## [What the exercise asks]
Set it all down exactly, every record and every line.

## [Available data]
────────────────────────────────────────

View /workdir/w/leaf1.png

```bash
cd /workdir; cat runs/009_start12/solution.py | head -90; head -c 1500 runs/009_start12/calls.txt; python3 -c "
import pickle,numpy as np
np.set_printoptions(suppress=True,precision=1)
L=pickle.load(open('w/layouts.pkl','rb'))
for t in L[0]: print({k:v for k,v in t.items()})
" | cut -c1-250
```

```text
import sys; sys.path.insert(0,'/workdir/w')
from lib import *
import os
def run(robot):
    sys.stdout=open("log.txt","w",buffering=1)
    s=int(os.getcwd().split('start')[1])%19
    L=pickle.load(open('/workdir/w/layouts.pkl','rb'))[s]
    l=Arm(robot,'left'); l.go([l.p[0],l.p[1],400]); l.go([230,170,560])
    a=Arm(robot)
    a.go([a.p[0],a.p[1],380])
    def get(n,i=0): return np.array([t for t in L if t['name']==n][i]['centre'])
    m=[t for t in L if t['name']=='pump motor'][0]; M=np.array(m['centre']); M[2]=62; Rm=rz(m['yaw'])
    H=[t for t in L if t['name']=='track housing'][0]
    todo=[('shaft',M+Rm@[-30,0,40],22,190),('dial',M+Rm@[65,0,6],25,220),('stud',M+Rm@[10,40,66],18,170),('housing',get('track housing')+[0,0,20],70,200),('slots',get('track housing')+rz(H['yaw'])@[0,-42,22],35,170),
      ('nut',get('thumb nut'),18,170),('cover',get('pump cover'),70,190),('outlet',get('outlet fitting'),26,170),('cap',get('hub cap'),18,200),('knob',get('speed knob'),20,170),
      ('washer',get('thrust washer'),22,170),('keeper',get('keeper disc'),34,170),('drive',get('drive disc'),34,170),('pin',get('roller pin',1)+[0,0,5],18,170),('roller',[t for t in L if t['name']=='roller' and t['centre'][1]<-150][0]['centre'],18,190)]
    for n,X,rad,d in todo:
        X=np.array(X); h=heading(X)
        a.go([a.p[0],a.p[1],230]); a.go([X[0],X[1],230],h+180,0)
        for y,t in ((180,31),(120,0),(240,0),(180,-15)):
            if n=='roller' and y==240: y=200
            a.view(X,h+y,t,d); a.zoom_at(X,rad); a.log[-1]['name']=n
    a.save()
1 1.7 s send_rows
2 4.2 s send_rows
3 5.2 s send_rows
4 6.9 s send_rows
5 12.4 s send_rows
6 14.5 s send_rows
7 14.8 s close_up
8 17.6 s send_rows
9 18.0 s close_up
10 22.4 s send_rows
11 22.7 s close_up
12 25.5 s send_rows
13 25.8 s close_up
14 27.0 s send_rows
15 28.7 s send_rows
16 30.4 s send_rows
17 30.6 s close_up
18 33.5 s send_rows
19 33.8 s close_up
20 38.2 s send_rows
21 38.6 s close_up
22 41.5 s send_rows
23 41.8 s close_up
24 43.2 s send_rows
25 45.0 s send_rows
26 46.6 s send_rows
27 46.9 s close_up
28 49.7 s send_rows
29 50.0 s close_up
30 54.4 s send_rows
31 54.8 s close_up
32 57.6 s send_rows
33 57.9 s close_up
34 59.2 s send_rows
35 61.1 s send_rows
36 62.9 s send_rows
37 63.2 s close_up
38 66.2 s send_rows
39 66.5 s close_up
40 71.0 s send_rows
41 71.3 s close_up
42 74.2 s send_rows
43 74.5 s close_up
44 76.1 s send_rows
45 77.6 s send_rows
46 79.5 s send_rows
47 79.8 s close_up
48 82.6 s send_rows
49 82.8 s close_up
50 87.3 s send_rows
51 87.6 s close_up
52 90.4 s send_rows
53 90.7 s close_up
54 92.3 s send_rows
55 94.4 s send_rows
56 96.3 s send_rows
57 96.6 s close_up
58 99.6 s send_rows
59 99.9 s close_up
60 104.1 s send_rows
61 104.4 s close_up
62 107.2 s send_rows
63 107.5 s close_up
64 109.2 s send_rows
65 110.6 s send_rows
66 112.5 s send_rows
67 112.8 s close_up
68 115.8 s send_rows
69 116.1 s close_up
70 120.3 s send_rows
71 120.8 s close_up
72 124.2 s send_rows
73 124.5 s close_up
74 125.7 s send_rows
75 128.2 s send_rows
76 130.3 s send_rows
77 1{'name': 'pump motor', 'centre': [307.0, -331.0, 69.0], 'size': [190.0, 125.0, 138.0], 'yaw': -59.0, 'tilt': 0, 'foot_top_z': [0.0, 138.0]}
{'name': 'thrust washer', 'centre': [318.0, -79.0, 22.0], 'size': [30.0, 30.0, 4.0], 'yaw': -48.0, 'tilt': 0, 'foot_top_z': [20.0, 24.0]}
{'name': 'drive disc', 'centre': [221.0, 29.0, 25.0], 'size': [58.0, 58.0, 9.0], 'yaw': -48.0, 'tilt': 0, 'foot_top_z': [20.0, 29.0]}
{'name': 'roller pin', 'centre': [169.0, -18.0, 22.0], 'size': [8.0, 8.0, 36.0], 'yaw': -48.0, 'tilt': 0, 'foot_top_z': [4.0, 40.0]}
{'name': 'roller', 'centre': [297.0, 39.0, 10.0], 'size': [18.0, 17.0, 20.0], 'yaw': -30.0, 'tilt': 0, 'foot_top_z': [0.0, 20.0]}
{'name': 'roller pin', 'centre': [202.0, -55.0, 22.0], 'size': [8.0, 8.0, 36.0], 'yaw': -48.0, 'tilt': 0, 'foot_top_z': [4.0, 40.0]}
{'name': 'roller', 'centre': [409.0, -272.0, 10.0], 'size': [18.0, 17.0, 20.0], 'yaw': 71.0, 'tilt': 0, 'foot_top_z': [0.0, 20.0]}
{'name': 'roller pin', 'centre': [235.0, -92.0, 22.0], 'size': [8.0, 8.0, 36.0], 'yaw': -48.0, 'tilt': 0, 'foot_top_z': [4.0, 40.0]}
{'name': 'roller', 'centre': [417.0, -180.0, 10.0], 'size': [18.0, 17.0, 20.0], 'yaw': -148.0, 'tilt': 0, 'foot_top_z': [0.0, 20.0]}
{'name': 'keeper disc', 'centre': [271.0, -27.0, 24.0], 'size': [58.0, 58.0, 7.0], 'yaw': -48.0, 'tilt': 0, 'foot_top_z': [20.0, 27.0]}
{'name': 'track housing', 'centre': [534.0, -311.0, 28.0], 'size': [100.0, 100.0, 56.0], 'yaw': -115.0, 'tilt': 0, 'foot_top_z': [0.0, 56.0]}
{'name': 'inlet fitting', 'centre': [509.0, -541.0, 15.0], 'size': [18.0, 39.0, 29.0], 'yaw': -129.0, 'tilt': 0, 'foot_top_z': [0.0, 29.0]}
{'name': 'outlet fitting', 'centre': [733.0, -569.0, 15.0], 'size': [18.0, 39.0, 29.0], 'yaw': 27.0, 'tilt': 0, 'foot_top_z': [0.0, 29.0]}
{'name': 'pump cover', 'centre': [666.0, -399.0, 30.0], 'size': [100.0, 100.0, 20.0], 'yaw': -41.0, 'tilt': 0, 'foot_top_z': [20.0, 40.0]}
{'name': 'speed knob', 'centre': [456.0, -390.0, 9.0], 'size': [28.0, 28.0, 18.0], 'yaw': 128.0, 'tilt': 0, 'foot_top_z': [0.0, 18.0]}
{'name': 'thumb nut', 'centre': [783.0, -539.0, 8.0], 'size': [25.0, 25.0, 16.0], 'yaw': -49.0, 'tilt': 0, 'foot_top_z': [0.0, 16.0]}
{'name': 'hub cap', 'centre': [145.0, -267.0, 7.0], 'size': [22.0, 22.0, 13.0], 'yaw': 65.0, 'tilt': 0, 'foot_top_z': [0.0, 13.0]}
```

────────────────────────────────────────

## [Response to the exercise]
View /workdir/w/leaf1.png

```bash
cd /workdir; cat runs/009_start12/solution.py | head -90; head -c 1500 runs/009_start12/calls.txt; python3 -c "
import pickle,numpy as np
np.set_printoptions(suppress=True,precision=1)
L=pickle.load(open('w/layouts.pkl','rb'))
for t in L[0]: print({k:v for k,v in t.items()})
" | cut -c1-250
```

```text
import sys; sys.path.insert(0,'/workdir/w')
from lib import *
import os
def run(robot):
    sys.stdout=open("log.txt","w",buffering=1)
    s=int(os.getcwd().split('start')[1])%19
    L=pickle.load(open('/workdir/w/layouts.pkl','rb'))[s]
    l=Arm(robot,'left'); l.go([l.p[0],l.p[1],400]); l.go([230,170,560])
    a=Arm(robot)
    a.go([a.p[0],a.p[1],380])
    def get(n,i=0): return np.array([t for t in L if t['name']==n][i]['centre'])
    m=[t for t in L if t['name']=='pump motor'][0]; M=np.array(m['centre']); M[2]=62; Rm=rz(m['yaw'])
    H=[t for t in L if t['name']=='track housing'][0]
    todo=[('shaft',M+Rm@[-30,0,40],22,190),('dial',M+Rm@[65,0,6],25,220),('stud',M+Rm@[10,40,66],18,170),('housing',get('track housing')+[0,0,20],70,200),('slots',get('track housing')+rz(H['yaw'])@[0,-42,22],35,170),
      ('nut',get('thumb nut'),18,170),('cover',get('pump cover'),70,190),('outlet',get('outlet fitting'),26,170),('cap',get('hub cap'),18,200),('knob',get('speed knob'),20,170),
      ('washer',get('thrust washer'),22,170),('keeper',get('keeper disc'),34,170),('drive',get('drive disc'),34,170),('pin',get('roller pin',1)+[0,0,5],18,170),('roller',[t for t in L if t['name']=='roller' and t['centre'][1]<-150][0]['centre'],18,190)]
    for n,X,rad,d in todo:
        X=np.array(X); h=heading(X)
        a.go([a.p[0],a.p[1],230]); a.go([X[0],X[1],230],h+180,0)
        for y,t in ((180,31),(120,0),(240,0),(180,-15)):
            if n=='roller' and y==240: y=200
            a.view(X,h+y,t,d); a.zoom_at(X,rad); a.log[-1]['name']=n
    a.save()
1 1.7 s send_rows
2 4.2 s send_rows
3 5.2 s send_rows
4 6.9 s send_rows
5 12.4 s send_rows
6 14.5 s send_rows
7 14.8 s close_up
8 17.6 s send_rows
9 18.0 s close_up
10 22.4 s send_rows
11 22.7 s close_up
12 25.5 s send_rows
13 25.8 s close_up
14 27.0 s send_rows
15 28.7 s send_rows
16 30.4 s send_rows
17 30.6 s close_up
18 33.5 s send_rows
19 33.8 s close_up
20 38.2 s send_rows
21 38.6 s close_up
22 41.5 s send_rows
23 41.8 s close_up
24 43.2 s send_rows
25 45.0 s send_rows
26 46.6 s send_rows
27 46.9 s close_up
28 49.7 s send_rows
29 50.0 s close_up
30 54.4 s send_rows
31 54.8 s close_up
32 57.6 s send_rows
33 57.9 s close_up
34 59.2 s send_rows
35 61.1 s send_rows
36 62.9 s send_rows
37 63.2 s close_up
38 66.2 s send_rows
39 66.5 s close_up
40 71.0 s send_rows
41 71.3 s close_up
42 74.2 s send_rows
43 74.5 s close_up
44 76.1 s send_rows
45 77.6 s send_rows
46 79.5 s send_rows
47 79.8 s close_up
48 82.6 s send_rows
49 82.8 s close_up
50 87.3 s send_rows
51 87.6 s close_up
52 90.4 s send_rows
53 90.7 s close_up
54 92.3 s send_rows
55 94.4 s send_rows
56 96.3 s send_rows
57 96.6 s close_up
58 99.6 s send_rows
59 99.9 s close_up
60 104.1 s send_rows
61 104.4 s close_up
62 107.2 s send_rows
63 107.5 s close_up
64 109.2 s send_rows
65 110.6 s send_rows
66 112.5 s send_rows
67 112.8 s close_up
68 115.8 s send_rows
69 116.1 s close_up
70 120.3 s send_rows
71 120.8 s close_up
72 124.2 s send_rows
73 124.5 s close_up
74 125.7 s send_rows
75 128.2 s send_rows
76 130.3 s send_rows
77 1{'name': 'pump motor', 'centre': [307.0, -331.0, 69.0], 'size': [190.0, 125.0, 138.0], 'yaw': -59.0, 'tilt': 0, 'foot_top_z': [0.0, 138.0]}
{'name': 'thrust washer', 'centre': [318.0, -79.0, 22.0], 'size': [30.0, 30.0, 4.0], 'yaw': -48.0, 'tilt': 0, 'foot_top_z': [20.0, 24.0]}
{'name': 'drive disc', 'centre': [221.0, 29.0, 25.0], 'size': [58.0, 58.0, 9.0], 'yaw': -48.0, 'tilt': 0, 'foot_top_z': [20.0, 29.0]}
{'name': 'roller pin', 'centre': [169.0, -18.0, 22.0], 'size': [8.0, 8.0, 36.0], 'yaw': -48.0, 'tilt': 0, 'foot_top_z': [4.0, 40.0]}
{'name': 'roller', 'centre': [297.0, 39.0, 10.0], 'size': [18.0, 17.0, 20.0], 'yaw': -30.0, 'tilt': 0, 'foot_top_z': [0.0, 20.0]}
{'name': 'roller pin', 'centre': [202.0, -55.0, 22.0], 'size': [8.0, 8.0, 36.0], 'yaw': -48.0, 'tilt': 0, 'foot_top_z': [4.0, 40.0]}
{'name': 'roller', 'centre': [409.0, -272.0, 10.0], 'size': [18.0, 17.0, 20.0], 'yaw': 71.0, 'tilt': 0, 'foot_top_z': [0.0, 20.0]}
{'name': 'roller pin', 'centre': [235.0, -92.0, 22.0], 'size': [8.0, 8.0, 36.0], 'yaw': -48.0, 'tilt': 0, 'foot_top_z': [4.0, 40.0]}
{'name': 'roller', 'centre': [417.0, -180.0, 10.0], 'size': [18.0, 17.0, 20.0], 'yaw': -148.0, 'tilt': 0, 'foot_top_z': [0.0, 20.0]}
{'name': 'keeper disc', 'centre': [271.0, -27.0, 24.0], 'size': [58.0, 58.0, 7.0], 'yaw': -48.0, 'tilt': 0, 'foot_top_z': [20.0, 27.0]}
{'name': 'track housing', 'centre': [534.0, -311.0, 28.0], 'size': [100.0, 100.0, 56.0], 'yaw': -115.0, 'tilt': 0, 'foot_top_z': [0.0, 56.0]}
{'name': 'inlet fitting', 'centre': [509.0, -541.0, 15.0], 'size': [18.0, 39.0, 29.0], 'yaw': -129.0, 'tilt': 0, 'foot_top_z': [0.0, 29.0]}
{'name': 'outlet fitting', 'centre': [733.0, -569.0, 15.0], 'size': [18.0, 39.0, 29.0], 'yaw': 27.0, 'tilt': 0, 'foot_top_z': [0.0, 29.0]}
{'name': 'pump cover', 'centre': [666.0, -399.0, 30.0], 'size': [100.0, 100.0, 20.0], 'yaw': -41.0, 'tilt': 0, 'foot_top_z': [20.0, 40.0]}
{'name': 'speed knob', 'centre': [456.0, -390.0, 9.0], 'size': [28.0, 28.0, 18.0], 'yaw': 128.0, 'tilt': 0, 'foot_top_z': [0.0, 18.0]}
{'name': 'thumb nut', 'centre': [783.0, -539.0, 8.0], 'size': [25.0, 25.0, 16.0], 'yaw': -49.0, 'tilt': 0, 'foot_top_z': [0.0, 16.0]}
{'name': 'hub cap', 'centre': [145.0, -267.0, 7.0], 'size': [22.0, 22.0, 13.0], 'yaw': 65.0, 'tilt': 0, 'foot_top_z': [0.0, 13.0]}
```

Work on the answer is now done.